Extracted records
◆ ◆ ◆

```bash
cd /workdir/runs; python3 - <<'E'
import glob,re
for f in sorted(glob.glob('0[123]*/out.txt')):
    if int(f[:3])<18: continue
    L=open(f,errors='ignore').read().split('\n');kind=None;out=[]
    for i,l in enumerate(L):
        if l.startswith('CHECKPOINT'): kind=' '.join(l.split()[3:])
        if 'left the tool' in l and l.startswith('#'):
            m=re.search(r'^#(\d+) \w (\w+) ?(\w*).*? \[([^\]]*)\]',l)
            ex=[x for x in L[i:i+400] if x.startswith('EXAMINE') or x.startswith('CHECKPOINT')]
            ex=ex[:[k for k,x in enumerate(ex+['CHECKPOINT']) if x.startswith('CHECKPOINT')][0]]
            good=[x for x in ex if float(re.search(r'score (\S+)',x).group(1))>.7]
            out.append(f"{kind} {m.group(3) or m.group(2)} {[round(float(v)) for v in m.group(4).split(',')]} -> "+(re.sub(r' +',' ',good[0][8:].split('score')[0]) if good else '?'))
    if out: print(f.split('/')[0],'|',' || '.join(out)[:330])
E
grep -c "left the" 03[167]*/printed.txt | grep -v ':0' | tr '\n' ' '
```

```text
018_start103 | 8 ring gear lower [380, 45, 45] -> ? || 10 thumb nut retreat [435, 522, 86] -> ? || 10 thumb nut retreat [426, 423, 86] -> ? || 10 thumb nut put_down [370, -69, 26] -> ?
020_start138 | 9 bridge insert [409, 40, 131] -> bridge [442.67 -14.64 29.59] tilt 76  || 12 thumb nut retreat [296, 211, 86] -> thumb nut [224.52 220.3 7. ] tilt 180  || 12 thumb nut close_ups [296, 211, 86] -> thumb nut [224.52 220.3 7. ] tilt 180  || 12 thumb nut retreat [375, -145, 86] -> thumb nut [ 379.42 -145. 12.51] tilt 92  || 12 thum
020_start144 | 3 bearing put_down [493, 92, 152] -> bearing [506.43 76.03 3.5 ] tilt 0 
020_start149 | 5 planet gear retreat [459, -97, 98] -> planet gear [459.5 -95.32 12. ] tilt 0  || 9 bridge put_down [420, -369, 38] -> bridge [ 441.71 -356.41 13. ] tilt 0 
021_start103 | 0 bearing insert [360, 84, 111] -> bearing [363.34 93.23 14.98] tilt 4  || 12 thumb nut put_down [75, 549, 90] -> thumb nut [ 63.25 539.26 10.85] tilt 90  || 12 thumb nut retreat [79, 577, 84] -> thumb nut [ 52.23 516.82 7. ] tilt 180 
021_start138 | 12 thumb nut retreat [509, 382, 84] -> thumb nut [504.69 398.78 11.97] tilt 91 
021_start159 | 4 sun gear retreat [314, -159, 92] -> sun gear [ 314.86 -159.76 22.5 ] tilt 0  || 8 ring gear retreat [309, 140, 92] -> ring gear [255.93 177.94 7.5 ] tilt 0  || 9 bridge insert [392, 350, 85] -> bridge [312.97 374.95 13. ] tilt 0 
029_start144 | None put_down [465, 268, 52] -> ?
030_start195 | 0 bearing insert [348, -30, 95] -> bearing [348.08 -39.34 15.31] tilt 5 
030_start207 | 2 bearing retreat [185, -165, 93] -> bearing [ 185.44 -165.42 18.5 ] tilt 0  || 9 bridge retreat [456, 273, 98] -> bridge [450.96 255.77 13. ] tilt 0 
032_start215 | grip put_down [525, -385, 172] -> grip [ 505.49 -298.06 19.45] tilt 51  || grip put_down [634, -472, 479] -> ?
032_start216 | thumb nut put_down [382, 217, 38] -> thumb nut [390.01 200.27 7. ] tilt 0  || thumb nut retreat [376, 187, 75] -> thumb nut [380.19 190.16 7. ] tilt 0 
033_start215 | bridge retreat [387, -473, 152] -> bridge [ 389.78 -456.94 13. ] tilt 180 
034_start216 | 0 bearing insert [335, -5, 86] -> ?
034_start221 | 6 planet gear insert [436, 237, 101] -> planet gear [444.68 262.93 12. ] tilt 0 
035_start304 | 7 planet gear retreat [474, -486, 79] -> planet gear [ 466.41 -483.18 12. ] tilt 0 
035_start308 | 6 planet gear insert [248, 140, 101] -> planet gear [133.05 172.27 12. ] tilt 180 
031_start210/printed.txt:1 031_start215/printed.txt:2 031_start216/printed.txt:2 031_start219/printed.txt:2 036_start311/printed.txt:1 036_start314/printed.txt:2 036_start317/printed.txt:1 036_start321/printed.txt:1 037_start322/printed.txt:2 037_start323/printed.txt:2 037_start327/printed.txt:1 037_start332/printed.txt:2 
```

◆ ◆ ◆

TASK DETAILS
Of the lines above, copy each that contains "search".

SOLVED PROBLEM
            m=re.search(r'^#(\d+) \w (\w+) ?(\w*).*? \[([^\]]*)\]',l)
            good=[x for x in ex if float(re.search(r'score (\S+)',x).group(1))>.7]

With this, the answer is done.